Passporting enables banks to trade seamlessly across the European single market without the need for licences in individual countries.
Bundesbank president Jens Weidmann said the passporting rights are tied to the single market and “would automatically cease to apply if Great Britain is no longer at least part of the European Economic Area”.
If one assumes an uncharacteristic outbreak of Brexit-related competence from the Government, perhaps the repeated, loud messages of EU officials to their UK counterparts, like “No special deals,” and “No restrictions on labor movement if you are to have access to the single market” have finally begun to penetrate. Perhaps May is going to the US banks to get some ammo to challenge the complacency and happy talk on her side and/or build the case as to why a Brexit would come at an unacceptably high cost to the UK and would do more damage to the Tories than finding a way to back out. But I wouldn’t bet on it.
But assuming these meetings are what they appear to be, they reveal a rudderless negotiating team looking overmuch for input from corporate interests who don’t have a stake in the UK’s best interest, just their profits, top manager pay, and bureaucratic convenience. The comments at the FT are acid. For instance:
So she wants advise from bailed out, fraudsters and market riggers, of course they’d know what’s right for a sovereign nation.
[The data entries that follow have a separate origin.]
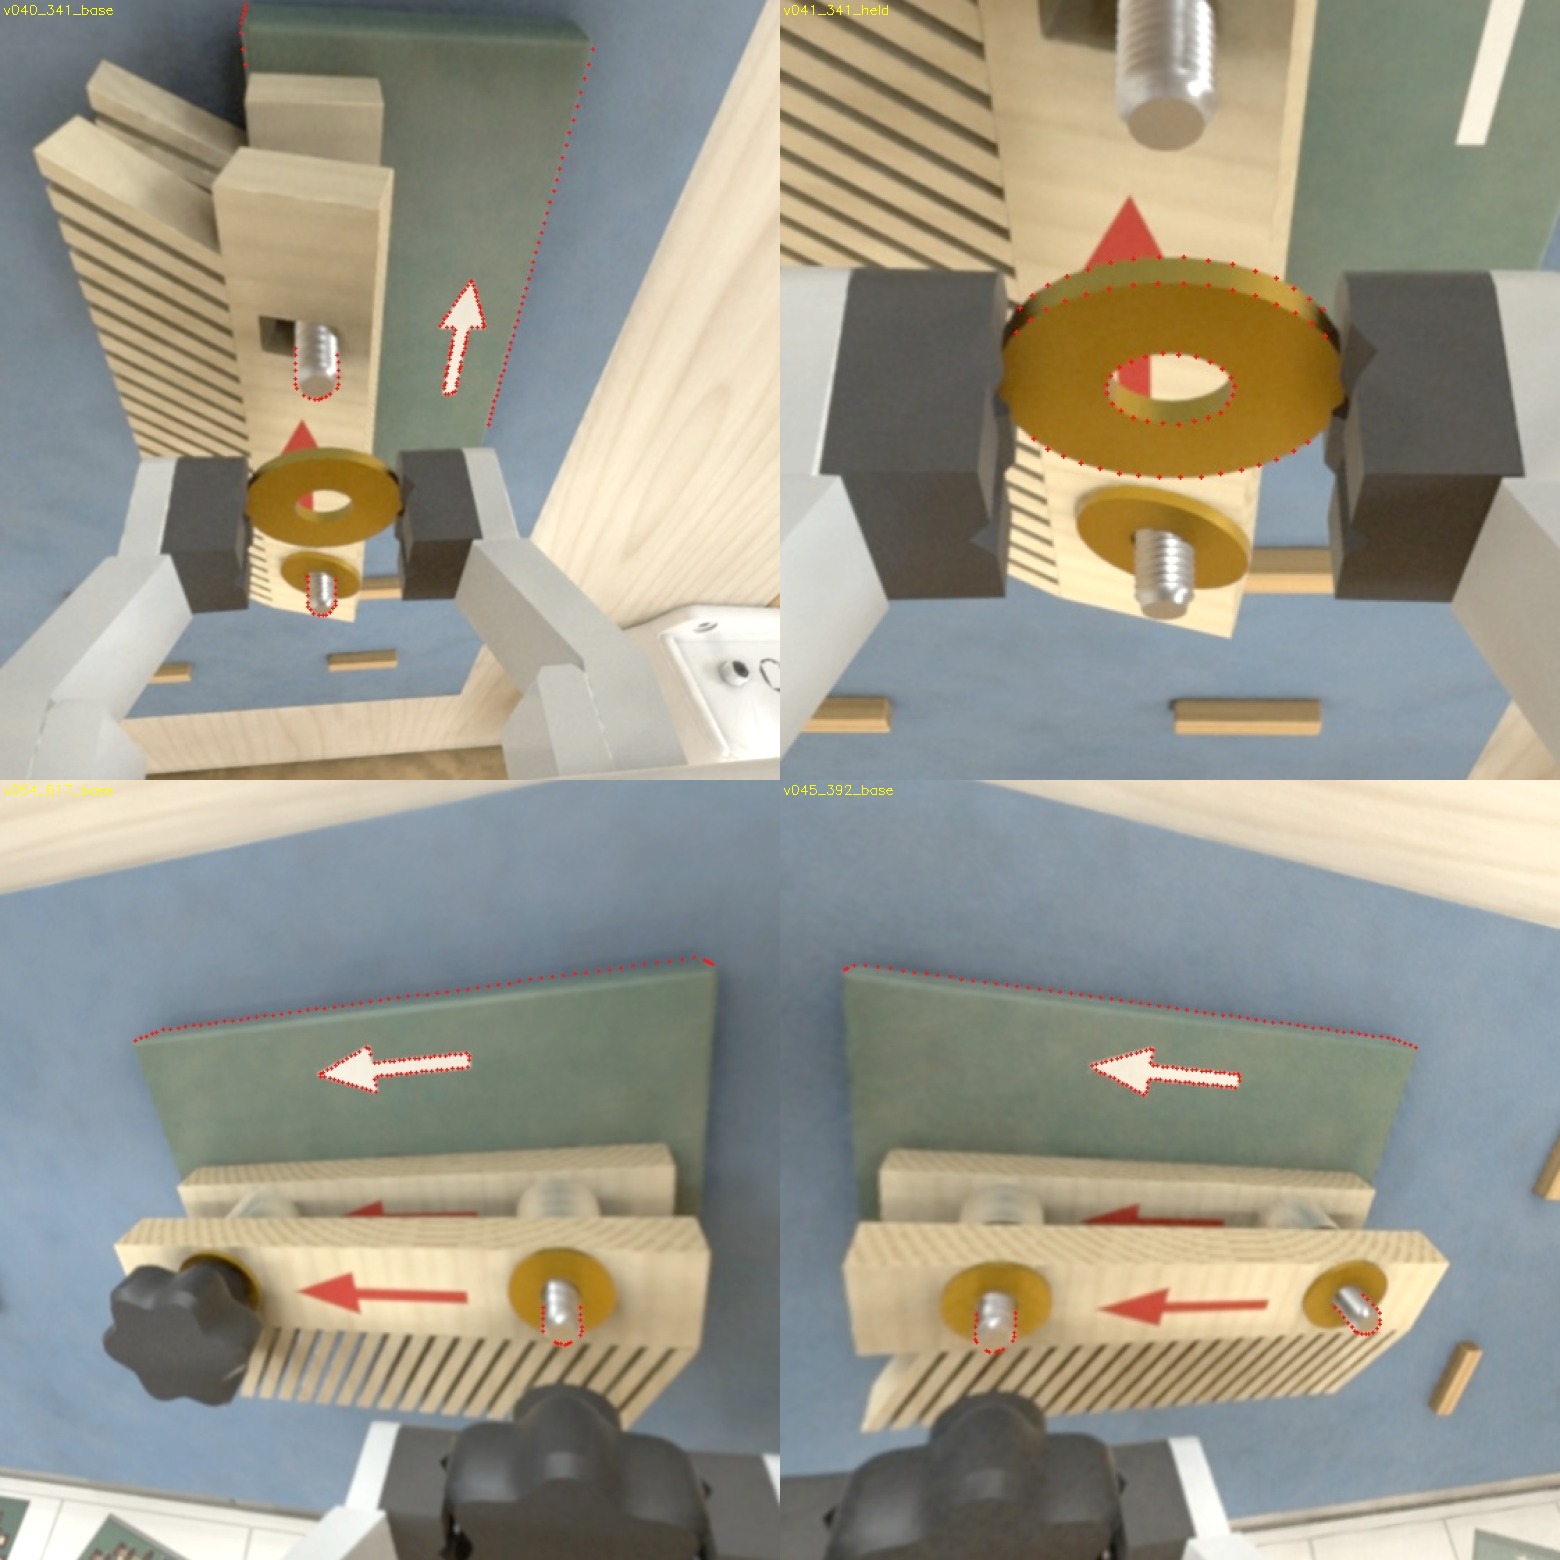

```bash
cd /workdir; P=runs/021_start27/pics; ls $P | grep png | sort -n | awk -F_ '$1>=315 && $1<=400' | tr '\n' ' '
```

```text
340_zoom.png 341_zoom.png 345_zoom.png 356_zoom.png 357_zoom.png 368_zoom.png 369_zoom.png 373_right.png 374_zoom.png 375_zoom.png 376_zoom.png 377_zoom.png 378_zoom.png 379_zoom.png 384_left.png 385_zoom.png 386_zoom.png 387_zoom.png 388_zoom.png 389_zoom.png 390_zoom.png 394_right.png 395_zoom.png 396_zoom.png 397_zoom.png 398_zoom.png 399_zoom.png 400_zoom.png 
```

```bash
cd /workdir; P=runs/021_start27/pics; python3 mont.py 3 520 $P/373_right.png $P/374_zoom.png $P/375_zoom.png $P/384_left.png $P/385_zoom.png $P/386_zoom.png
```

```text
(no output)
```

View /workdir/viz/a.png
Maybe some thing the help Greece got from Goldman?
Hedge Funds will make a fortune from Article 50, bet they are all telling her to go for it
Soft exit = free movement = not available = hard exit = oh dear!
How ridiculous and how embarrassing!
That the silly post Brexit PM should be asking a few US banks what her Government’s most important strategic decision should be and yet not show the slightest inclination to ask either the EU governments upon whom she depends for any deal whatsoever, nor the “experts” within her own country, just shows how out of her depth the whole Brexit Government which she now leads is on every single dimension to this question.
Never in the post war British history has so much depended on the incompetence of so few!
The sooner they make complete fools of themselves the better, for perhaps the UK now needs to make a stupid “hard Brexit” decision before some sensible political coalition regains power in 2020 and re-applies to return to the EU.
What is discouraging in watching this process from afar is that we are coming up on three months after the Brexit vote, and there is no evidence that Tory leaders have listened much, if at all, to their European counterparts, come to grips with what the negotiations entail, or done any planning as to how to deal with the fallout. It’s as if the Conservatives still regard this all as a lark, that things will sort themselves out, and life will continue more or less as before. The British public had better hope that this dilettantish attitude is a sign that the Tories have no intention of pulling the Article 50 trigger. If not, the lack of any sort of serious planning will guarantee a train wreck.